Thursday, July 28, 2011



I spent some quality time with this little guy today. He's giving me the stink eye because he knows I'm up to no good. Actually, it's a sleepy stink eye because he was pretty much knocked out at this point. I got to play the dual role of mouse anesthesiologist and surgeon, and, well, I have room for improvement. The good news for me is that I isolated the right femoral artery and the muscular side branch. The bad news for me is that I was unable to induce the wire to produce neointimal hyperplasia secondary to vessel injury. Everything was so small! The good news for him is that he was back running around with his mouse buddies by the end of the afternoon. The bad news for him is that he also has a left leg.

And apropos of nothing (but really, absolutely something), I think the one on the left is Pinky.

Wednesday, July 27, 2011

Before this past week, Adele was the British singer of the moment, with "Rolling in the Deep" being played on every station, (briefly) on my iPhone, and remixed into a bass/tub-thumping club beat at 3 in the morning (or so I heard). Personally, I found her a tad squeaky, but that's neither here nor there. Then Amy died.

I am not a music geek. I wouldn't even know how to begin to connois any melodic seurs. The little indie cred in my iTunes library came by way of Rhea's philanthropy half a decade ago. Still, even I could tell the broad could sing.

I don't know her story that well, partly things picked up here and there in the gossip rags, but mostly from what she told me. She had a problem with drugs and alcohol. No, that's not quite right. She had a difficult relationship with drugs and alcohol. And love.
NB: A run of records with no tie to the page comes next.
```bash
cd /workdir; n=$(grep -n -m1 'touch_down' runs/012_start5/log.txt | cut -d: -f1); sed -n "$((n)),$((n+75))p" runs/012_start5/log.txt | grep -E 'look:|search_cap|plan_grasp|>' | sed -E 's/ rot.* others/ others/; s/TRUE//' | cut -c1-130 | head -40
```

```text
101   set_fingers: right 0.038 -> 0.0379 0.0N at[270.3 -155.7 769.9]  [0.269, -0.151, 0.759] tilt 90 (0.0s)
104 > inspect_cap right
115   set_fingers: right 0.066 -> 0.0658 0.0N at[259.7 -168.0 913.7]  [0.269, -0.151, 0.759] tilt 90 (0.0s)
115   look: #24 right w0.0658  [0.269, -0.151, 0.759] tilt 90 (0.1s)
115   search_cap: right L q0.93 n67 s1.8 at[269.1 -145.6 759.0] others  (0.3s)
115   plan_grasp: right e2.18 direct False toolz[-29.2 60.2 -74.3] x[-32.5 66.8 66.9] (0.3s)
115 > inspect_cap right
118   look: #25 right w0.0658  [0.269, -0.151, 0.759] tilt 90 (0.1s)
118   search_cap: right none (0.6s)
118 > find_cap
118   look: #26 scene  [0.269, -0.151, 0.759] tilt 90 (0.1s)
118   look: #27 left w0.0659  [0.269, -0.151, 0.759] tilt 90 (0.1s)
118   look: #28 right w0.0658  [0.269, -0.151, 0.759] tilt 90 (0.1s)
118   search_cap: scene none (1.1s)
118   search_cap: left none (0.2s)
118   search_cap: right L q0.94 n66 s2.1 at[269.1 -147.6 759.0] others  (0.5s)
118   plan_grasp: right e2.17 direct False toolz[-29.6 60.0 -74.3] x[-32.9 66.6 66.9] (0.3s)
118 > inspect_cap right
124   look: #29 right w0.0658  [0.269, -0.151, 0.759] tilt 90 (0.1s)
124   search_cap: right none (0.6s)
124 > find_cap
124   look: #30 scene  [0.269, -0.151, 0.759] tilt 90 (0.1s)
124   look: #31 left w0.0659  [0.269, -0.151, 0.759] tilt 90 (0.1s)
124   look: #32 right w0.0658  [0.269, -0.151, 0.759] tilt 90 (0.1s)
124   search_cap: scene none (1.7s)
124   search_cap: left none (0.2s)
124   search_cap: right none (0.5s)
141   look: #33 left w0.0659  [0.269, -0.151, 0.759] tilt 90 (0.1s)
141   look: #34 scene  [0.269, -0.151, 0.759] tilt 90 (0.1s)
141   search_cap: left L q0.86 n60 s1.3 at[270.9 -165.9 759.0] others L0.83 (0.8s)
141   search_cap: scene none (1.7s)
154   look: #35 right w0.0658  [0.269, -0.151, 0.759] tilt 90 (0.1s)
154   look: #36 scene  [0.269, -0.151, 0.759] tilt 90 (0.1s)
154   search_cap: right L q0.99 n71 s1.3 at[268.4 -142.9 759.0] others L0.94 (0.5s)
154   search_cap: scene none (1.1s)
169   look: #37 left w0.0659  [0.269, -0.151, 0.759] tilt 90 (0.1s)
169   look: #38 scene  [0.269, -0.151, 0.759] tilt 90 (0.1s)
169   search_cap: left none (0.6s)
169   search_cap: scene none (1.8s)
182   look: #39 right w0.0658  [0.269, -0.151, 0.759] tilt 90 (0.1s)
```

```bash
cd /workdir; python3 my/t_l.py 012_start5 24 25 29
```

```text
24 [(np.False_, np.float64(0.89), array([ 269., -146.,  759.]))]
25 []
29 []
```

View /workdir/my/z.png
Most of her live performances had stretches of looseness and/or disregard for cleanliness that was probably due to a combination of her demons and talents and a innate funk/funk. They make me wince, then not-quite-smile, and want to watch/listen to more. She died a hundred times, then she faded, as always, to black.

Tuesday, July 05, 2011

I overheard a conversation at church on Sunday. One fellow was talking to another about his job status.

Another: So, are you happy about your new job?

One: Oh, you know, it's just a job.

A: Yeah, I guess so.

O: Don't get me wrong, I'm happy to be getting a paycheck. Ha, ha!

Me: You

He had been looking for a job for months, and we'd talked casually here and there during that time about how tough the job market was, and about interviews that just didn't pan out, and finally about this potential opportunity where the first interview went just great and they were going to bring him back for the second interview but they had to push it back a week which hopefully wasn't ominous as long as the first interviewer had said some good things about him and I said I hoped that it would work out. That God would be gracious.

Me: Piece of

I didn't say anything. I pretended not to hear and walked away.

All this to say, I finished Franny and Zooey, the first pleasure read of my research years.

Today was the first day of the next two years, and it was predictably anticlimactic. I got a tour of the lab and went through a number of online orientation modules. I'm sure it'll take some time before I get settled, but I'm in no hurry.